The authors have done a good review of the related work on privacy auditing and clearly position their work with respect to the state-of-the-art. They have also clearly explained how the LDP-SGD algorithm works and conduct a thorough analysis of the worst-case attack. I have particularly appreciate Figure 3, which clearly illustrates the impact of the privacy parameter on the distinguishability of gradients.

One of the main contribution of the paper is the proposition of five crafting algorithms for the auditing phase. These approaches have been tested with a wide range of datasets. The results obtained clearly demonstrate that some of these approaches provide non-trivial lower bound when epsilon is large.

缺点

Although Table 2 aims at classifying the different attacks proposed in terms of adversary power, this issue should be discussed more in the paper. In particular, it is not clear for me about all the assumptions that are needed in practice for these attacks to be implemented in real-life. It would be great of the authors could expand a bit more on these aspects. The impact on the utility of the model of these different approaches should also be discussed.

With respect to the experiments conducted, more details are needed to be able to understand them. For instance, in Figure 4 for the collusion attack it seems that the measured privacy is above the theoretical one for FEMNIST and CelebA, which seems strange. In addition, in Table 3, the measured epsilons seem to be too low to provide a meaningful theoretical guarantee.
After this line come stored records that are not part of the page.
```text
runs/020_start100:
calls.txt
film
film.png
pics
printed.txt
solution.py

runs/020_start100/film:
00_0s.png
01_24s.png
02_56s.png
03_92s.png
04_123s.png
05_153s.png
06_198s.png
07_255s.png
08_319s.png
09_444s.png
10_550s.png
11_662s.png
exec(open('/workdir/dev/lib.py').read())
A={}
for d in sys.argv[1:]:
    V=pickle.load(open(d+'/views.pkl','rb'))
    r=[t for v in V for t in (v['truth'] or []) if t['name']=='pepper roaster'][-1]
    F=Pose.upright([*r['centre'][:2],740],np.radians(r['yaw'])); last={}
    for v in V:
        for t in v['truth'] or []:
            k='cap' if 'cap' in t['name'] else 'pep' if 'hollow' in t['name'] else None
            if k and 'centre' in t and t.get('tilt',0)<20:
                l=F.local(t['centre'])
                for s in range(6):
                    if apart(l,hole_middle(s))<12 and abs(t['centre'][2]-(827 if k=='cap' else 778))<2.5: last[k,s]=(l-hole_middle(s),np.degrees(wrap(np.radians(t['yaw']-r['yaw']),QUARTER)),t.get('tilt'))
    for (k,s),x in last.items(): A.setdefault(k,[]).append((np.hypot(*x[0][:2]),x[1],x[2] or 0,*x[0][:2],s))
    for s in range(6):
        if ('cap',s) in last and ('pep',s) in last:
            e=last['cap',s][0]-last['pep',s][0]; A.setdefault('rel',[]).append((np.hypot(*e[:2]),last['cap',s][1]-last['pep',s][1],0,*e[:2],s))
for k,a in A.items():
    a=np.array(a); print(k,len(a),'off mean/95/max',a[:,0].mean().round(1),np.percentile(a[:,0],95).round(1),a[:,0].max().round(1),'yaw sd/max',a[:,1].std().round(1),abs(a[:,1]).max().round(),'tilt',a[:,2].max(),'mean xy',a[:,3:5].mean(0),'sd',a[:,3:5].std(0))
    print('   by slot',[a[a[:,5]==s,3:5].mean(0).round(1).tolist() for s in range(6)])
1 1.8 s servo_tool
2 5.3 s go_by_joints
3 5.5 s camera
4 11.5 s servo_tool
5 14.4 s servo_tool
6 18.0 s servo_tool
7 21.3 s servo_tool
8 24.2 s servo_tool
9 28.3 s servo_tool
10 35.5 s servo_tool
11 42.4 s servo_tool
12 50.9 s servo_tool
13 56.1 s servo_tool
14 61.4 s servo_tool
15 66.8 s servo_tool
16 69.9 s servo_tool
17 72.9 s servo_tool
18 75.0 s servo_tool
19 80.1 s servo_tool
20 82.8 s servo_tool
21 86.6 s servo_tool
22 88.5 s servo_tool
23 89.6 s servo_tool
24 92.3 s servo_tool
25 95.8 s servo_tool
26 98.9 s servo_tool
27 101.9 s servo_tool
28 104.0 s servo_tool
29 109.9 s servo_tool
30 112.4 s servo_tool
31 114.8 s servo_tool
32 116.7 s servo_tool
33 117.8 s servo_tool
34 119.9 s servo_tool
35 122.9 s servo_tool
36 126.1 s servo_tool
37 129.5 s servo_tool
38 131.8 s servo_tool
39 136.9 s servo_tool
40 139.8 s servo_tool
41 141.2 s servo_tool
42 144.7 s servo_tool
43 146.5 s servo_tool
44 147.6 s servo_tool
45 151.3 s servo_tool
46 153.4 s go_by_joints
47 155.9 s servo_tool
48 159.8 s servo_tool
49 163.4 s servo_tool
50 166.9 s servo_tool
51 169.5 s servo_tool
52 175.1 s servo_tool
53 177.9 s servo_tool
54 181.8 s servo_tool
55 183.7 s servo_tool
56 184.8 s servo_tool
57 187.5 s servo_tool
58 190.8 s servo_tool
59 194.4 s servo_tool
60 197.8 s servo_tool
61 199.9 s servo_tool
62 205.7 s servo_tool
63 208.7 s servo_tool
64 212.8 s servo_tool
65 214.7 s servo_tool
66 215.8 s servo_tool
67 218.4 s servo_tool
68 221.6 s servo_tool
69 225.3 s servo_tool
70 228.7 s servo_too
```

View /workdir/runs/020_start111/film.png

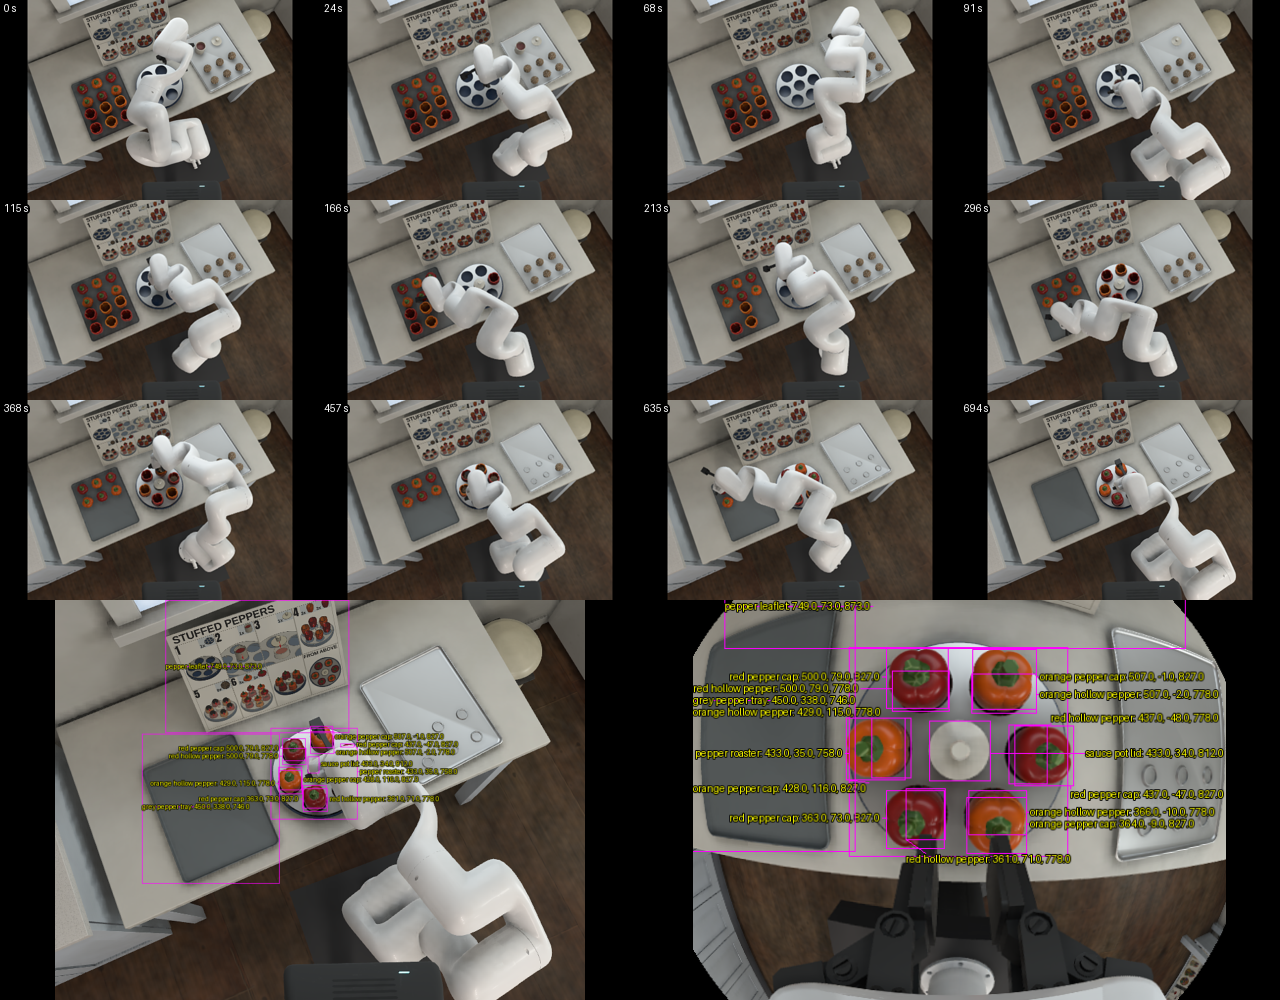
A few typos : -« our proposed privacy test has a novelty to discuss » -> « one of the novelty of our proposed privacy test is that it discusses » -« We utlize the state-of-the-art privacy » -> « We utilize the state-of-the-art privacy » -« Recuired clients » -> « Required clients » -« may still be issues running on a smartphone » -> « may still be issues running it on a smartphone » -« poising effects » -> « poisoning effects »

问题

Please see the main comments in the weaknesses section. One additional question : How is the reference Evfimievski 2003 also related to local differential privacy as cited in the introduction?

评论- Response to Reviewer

2023-11-16

Thank you for your valuable review.

We address some of your specific concerns below.

Although Table 2 aims at classifying the different attacks proposed in terms of adversary power, this issue should be discussed more in the paper. In particular, it is not clear for me about all the assumptions that are needed in practice for these attacks to be implemented in real-life. It would be great of the authors could expand a bit more on these aspects. The impact on the utility of the model of these different approaches should also be discussed.

We explain what each attack means in real life.

First of all, clients may be restricted from accessing memory even on their own devices.

Gradient flip/collusion/dummy assumes that memory access is allowed and that the client can modify the gradient. On the other hand, the benign setting is for the case where no data access is allowed, and label flip is for the case where only the input data to the gradient is accessible.

With respect to the experiments conducted, more details are needed to be able to understand them. For instance, in Figure 4 for the collusion attack it seems that the measured privacy is above the theoretical one for FEMNIST and CelebA, which seems strange.

With epsilon=4, the error is 0.84% for a confidence level of 95% and 1000 trials, so there are cases where the empirical value is slightly higher than the theoretical value.

The more attempts the client makes, the smaller this error will be.

In addition, in Table 3, the measured epsilons seem to be too low to provide a meaningful theoretical guarantee.

We apologize for the typo.

Please let us know if anything else is unclear.

2023-11-23

I thank the authors for their answer that have clarified some issues I had. However, based on the many other important points raised by other reviewers, I am not updating my score.